Vierzig Jahre liegen zwischen den beiden hier besprochenen Versionen. Die erste beginnt noch ganz akustisch, dann setzt, samtweich im Klang, die Elektrogitarre von Richard Thompson (*1949) ein. Er war neben Sandy Danny eine der prägenden Figuren der Band und gilt heute als einer der großen Gitarristen der Epoche. Die Gitarre war um 1965 noch das Leitinstrument schlechthin, Virtuosen entlockten ihr unerhörte Klänge. Das gilt für Jimi Hendrix, aber auch für Musiker, die der akustischen Gitarre treu blieben wie Bert Jansch (1943 bis 2011) bei „Pentangle“; auch er heute hochgefeiert für seine Kunst. Um die richtige Gitarre – akustisch oder elektrisch – gab es Glaubenskämpfe. Hört man die „Pentangle“-Aufnahme von 2007, dann ist das kaum mehr vorstellbar. Für die immer noch eindrucksvolle Stimme von Jaqui McShee wird ein sympathischer Teppich ausgelegt, mehr muss man zu der Band (die nur noch so heißt wie die frühere) nicht sagen.

Wir ahnen den Untergang

„She Moves Through the Fair“ ist eine Schauerballade. Dabei handelt es sich um ein Lied oder ein Gedicht, in dem die Toten die Lebenden zur unheimlichen Hochzeit rufen, wie wir es im Deutschen von Gottfried August Bürgers „Lenore“ kennen: „Lenore fuhr um’s Morgenrot / Empor aus schweren Träumen: / ‚Bist untreu, Wilhelm, oder tot? / Wie lange willst du säumen?‘“ Das ging auf englische, irische, schottische Vorbilder zurück. Auf der Grundlage von Volksliedern wurde „She Moved Through the Fair“ von Padraic Colum (1881 bis 1972) verfasst. Er sammelte irische Volksweisen, wie Herder die „Stimmen der Völker in Liedern“ und Arnim und Brentano „Des Knaben Wunderhorn“. Im Gedächtnis geblieben ist Colum sonst nur mit der einzigen Zeile „As in wild earth a grecian vase“, die William Butler Yeats rühmte, wie Joyce im „Ulysses“ erzählt. Die Geschichte wird in den knappsten Umrissen erzählt, beide Liedversionen gehen frei mit dem Text um.

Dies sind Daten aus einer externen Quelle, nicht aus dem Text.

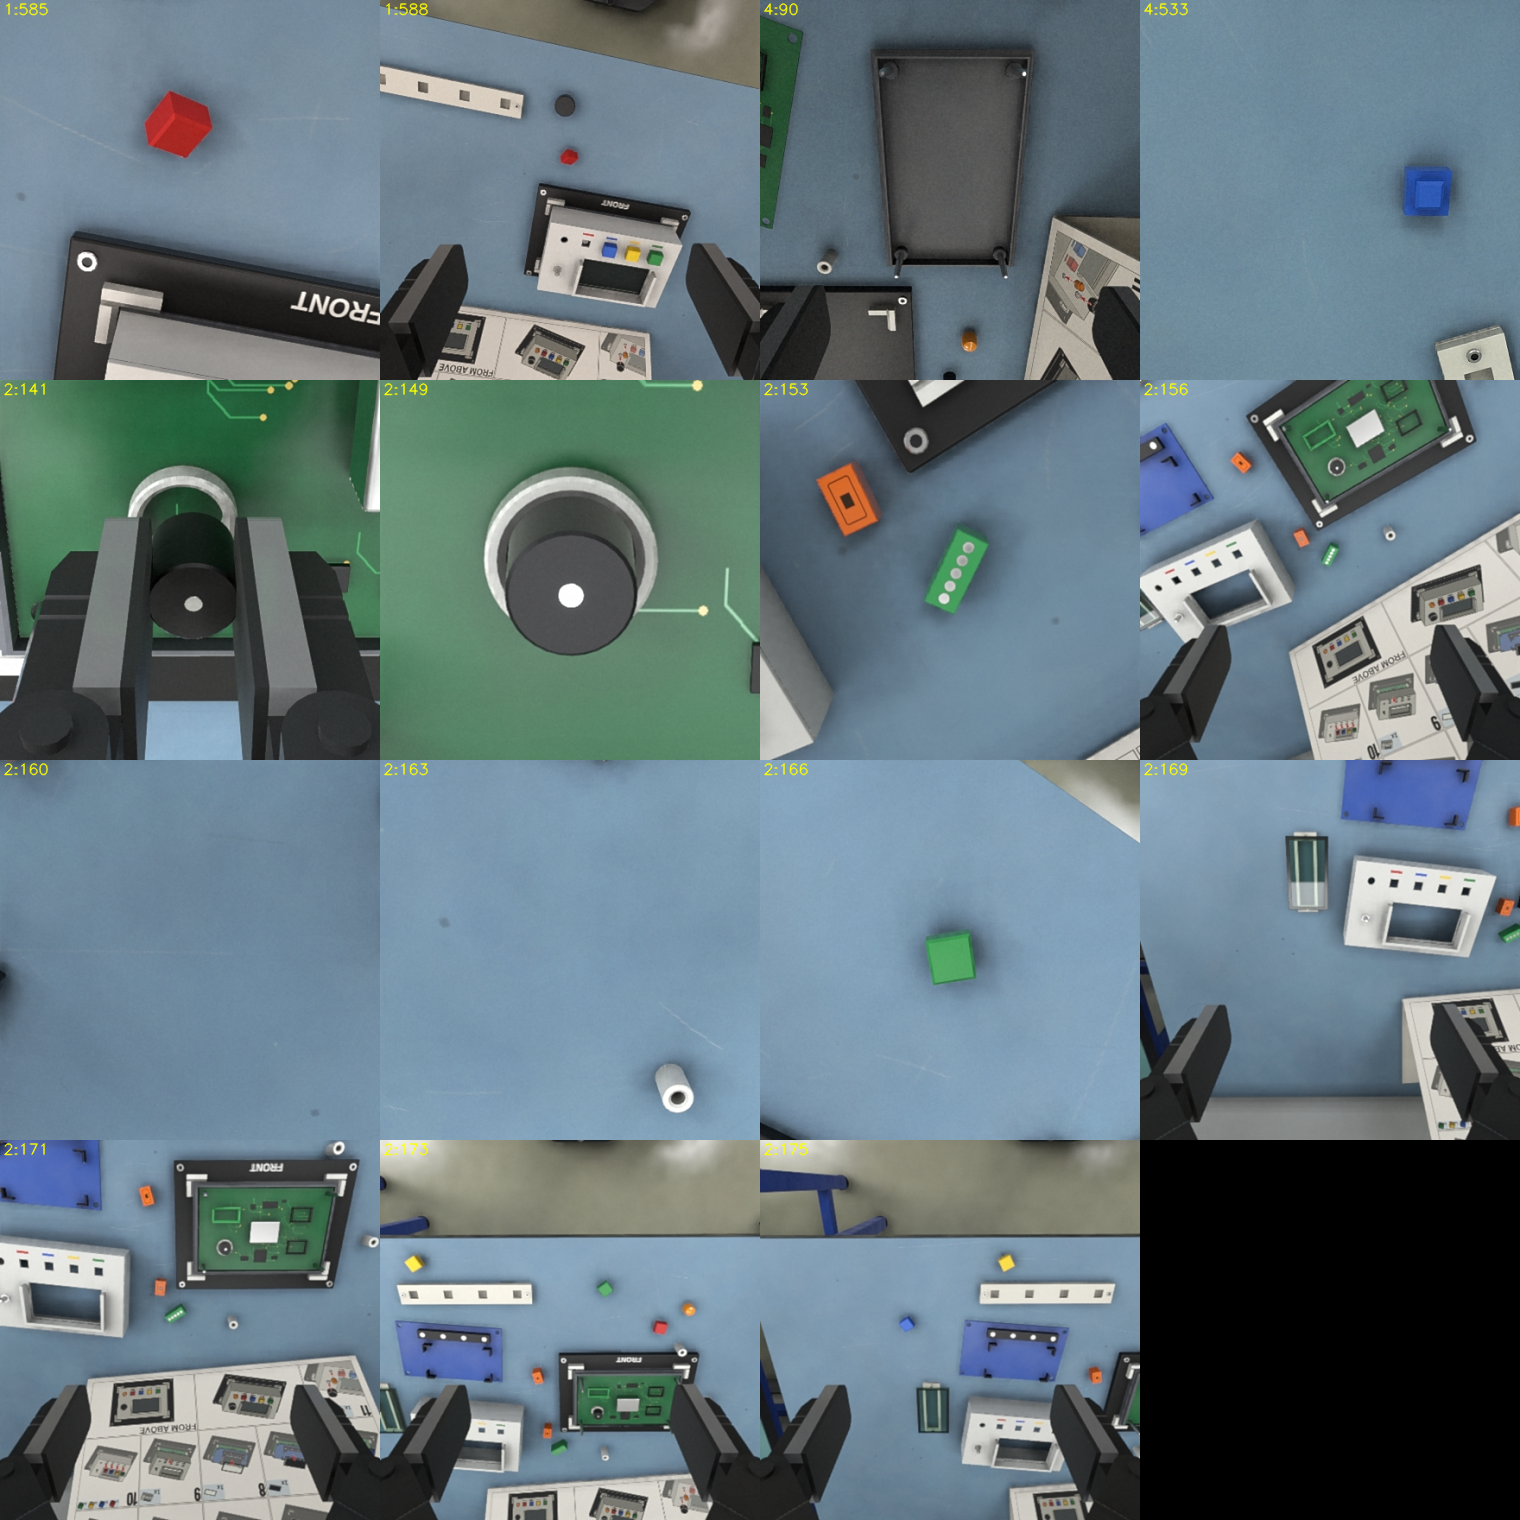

Seine Liebste trifft das lyrische Ich; die Eltern haben gegen die Hochzeit nichts mehr einzuwenden; auch der Vater hat den Widerstand gegen seine Herkunft aus niedriger sozialer Schicht („lack of kind“) aufgegeben. Nicht mehr lange wird es dauern! Sie geht über den Markt, den Messeplatz, den Jahrmarkt; er schaut ihr zärtlich nach, auch als sie nach Hause geht, folgt ihr sein Blick; nur ein einziger Stern steht am Himmel – wie der Schwan des Abends überm See.

Wir ahnen den Untergang, herzzerreißend in seiner Schönheit. Colums dritte Strophe lassen beide Versionen aus und verdichten das Unheimliche, indem sie die ausdrückliche Information (das Mädchen ist tot, es wurde von den Eltern umgebracht) streichen. Wir haben diese Strophe im Textkasten unten kursiv gesetzt.

Eines Nachts träumt er, sie komme in sein Zimmer, nur ihre Schritte geben keinen Laut! Sie nähert sich noch mehr – und wiederholt das Hochzeitsversprechen. Das ist Romantik, wie sie Friedrich Schlegel einst entworfen hatte: antiklassisch aufs Mittelalter zurückgehend, ungriechisch aus nördlicheren Breiten stammend, Wirklichkeitsverpflichtungen in Richtung Traum außer Kraft setzend, geprägte Form verlassend zugunsten ungewisser Übergänge und Grenzüberschreitungen.

Padraic Colum: „She moved through the fair“

My young love said to Me
My mother won‘t mind
And my father won‘t slight you
For your lack of kind
And she stepped away fom me
And this she did say It will not be long love
Till our wedding day

She stepp‘d away from me and she moved through the fair,
And fondly I watched her go here and go there,
Then she went her way homeward with one star awake,
As the swan in the evening moves over the lake.

The people were saying no two were e‘er wed,
But one has a sorrow that never was said,
And I smiled as she passed with her goods and her gear,
And that was the last that I saw of my dear.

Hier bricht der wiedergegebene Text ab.